- Born: Vedashree Khadilkar 10 October 1980 (age 45)
- Occupation: Singer
- Instruments: Actress, Singer
- Years active: 2000–present

= Vedashree Oke =

Vedashree Oke is an Indian actress and playback singer in the Marathi film industry. She has sung in Marathi. She was a part of musical program Sa Re Ga Ma Pa in the year 1997.

==Childhood and Education==
Vedashree is from a musical family and her father Madhav Khadilkar and mother Asha Khadilkar are also well known Marathi singers. She has an MA in music with a gold medal.

==Career==
She was a part of Sangeet Natak (Musical Drama) Kaviraj Jaidev which was the winning drama in Rajya Natya Spardha in Sangli, Maharashtra. She has performed in Katyar Kaljat Ghusli which is a musical play directed by Subodh Bhave. The play was supported by renowned theatre and musical artists among which were Rahul Deshpande, Mahesh Kale, Subodh Bhave, Dipti Mate and many more. She played a vital part in the play "Naman Natavara" on a regional television channel ETV Marathi.
Acted is Marathi movie Pushapak Viman directed by Vaibhav Chinchalkar with the cast Subodh Bhave, Mohan Agashe.

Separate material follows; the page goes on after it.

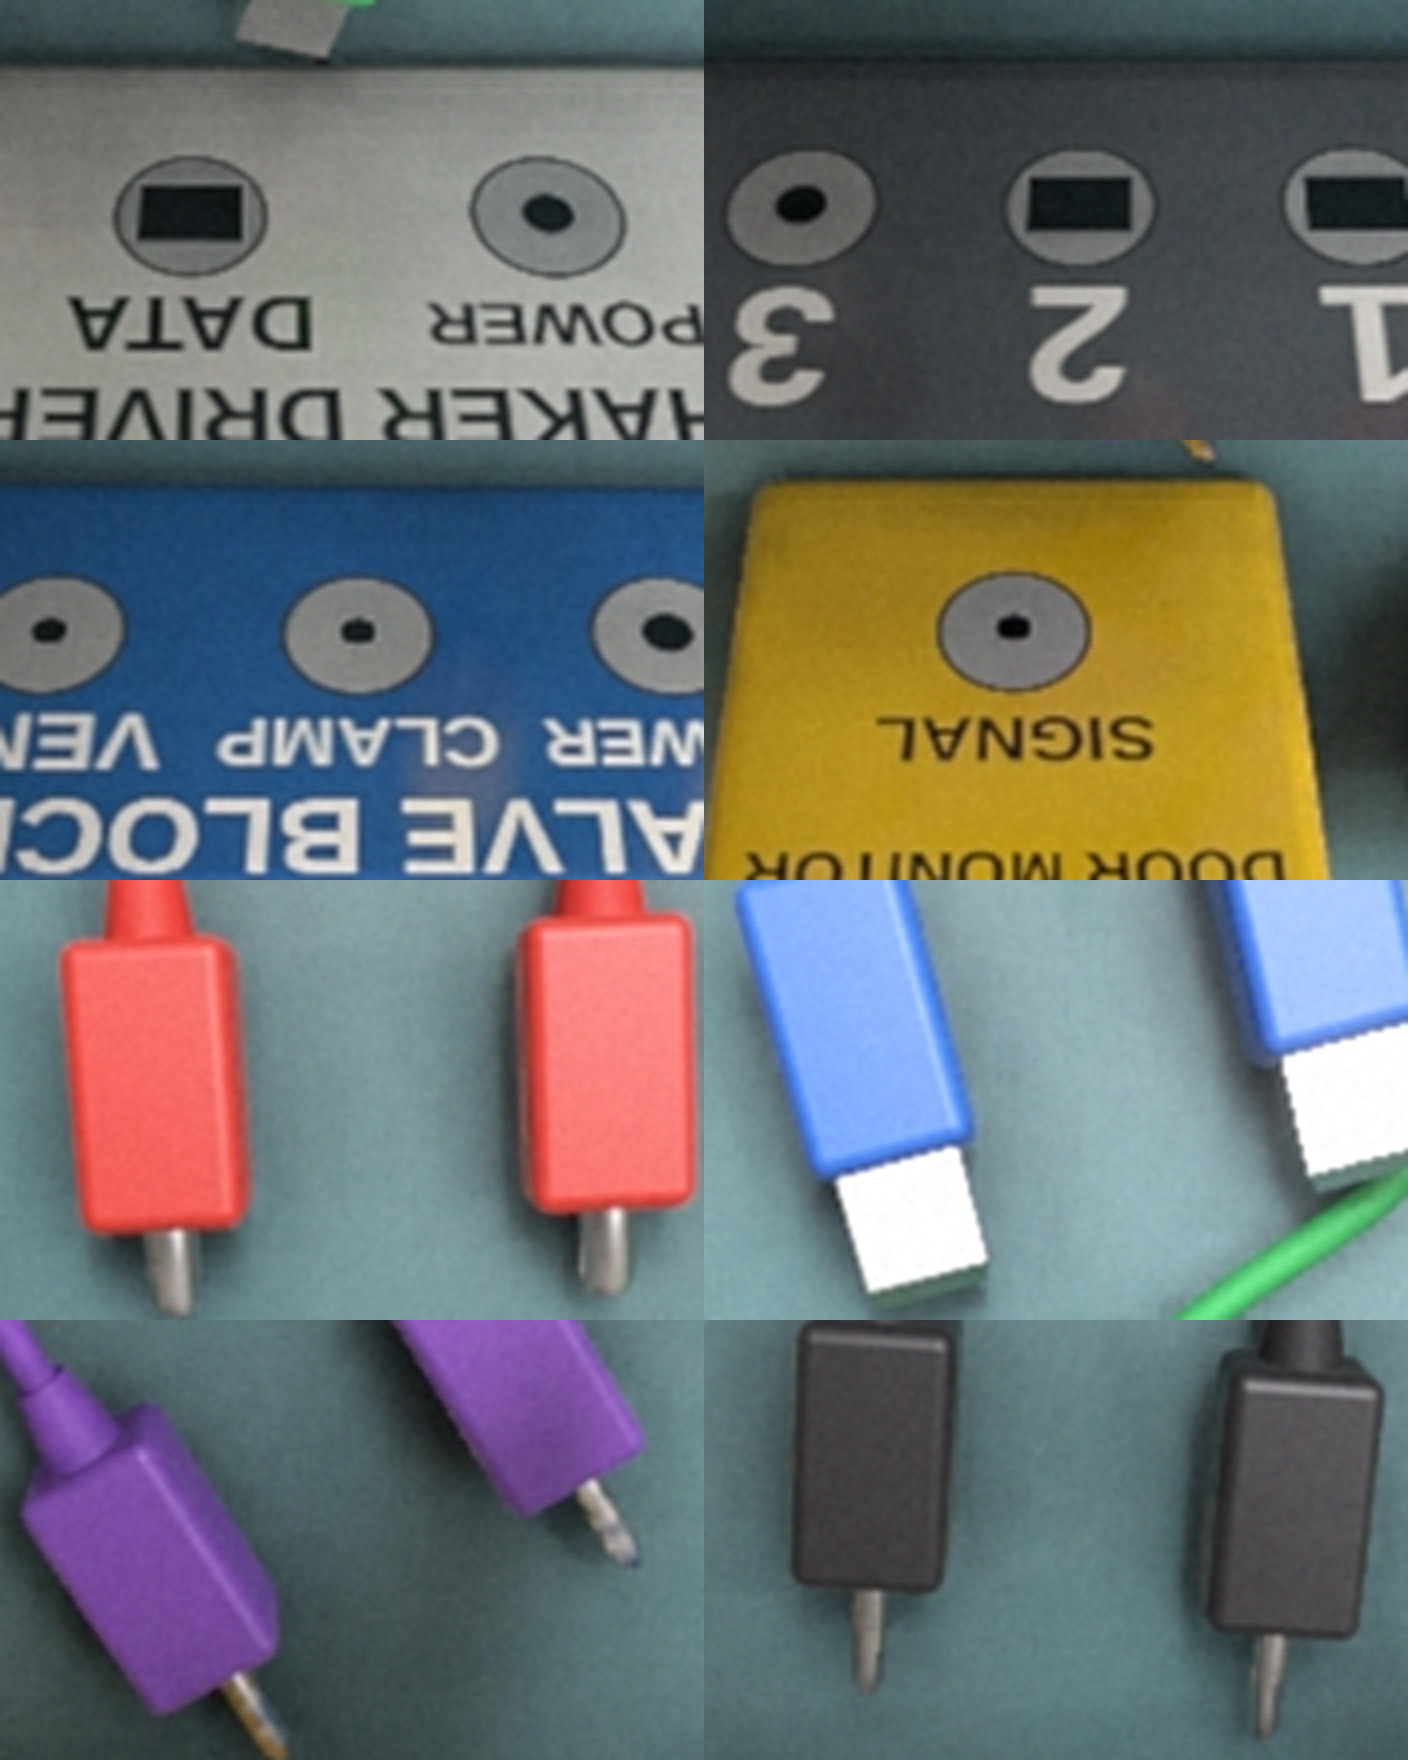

She was signed as a playback singer for the blockbuster movie series Timepass 2 which was directed by Ravi Jadhav.
She has been working in Smt. Sulochanadevi Singhania School, Thane as a Music Teacher in the cultural faculty since 2011.
She is the director of 'Asha khadilkar academy of performing arts'.

==Playback singer==
- Timepass
- Timepass 2
Serials
Agnihitra 2 Title song
Swarajyarakshak sambhaji Ovi

==Awards==
- 'Navadurga Puraskar' for outstanding work in Music and acting by Anand charitable trust

==Personal Details==
Her husband Aditya Oke and father-in-law Vidyadhar Oke play the harmonium, while her mother-in-law Bhagyashree Oke is a kathak dancer. Her mother Asha Khadilkar performs Indian (Hindustani) classical, semi-classical and devotional music including Natya Sangeet. Her father is a graduate of NSD (National School Of Drama) New Delhi and has directed a drama called "Anadi Me Anant Me" which is based on the life of Vinayak Damodar Savarkar.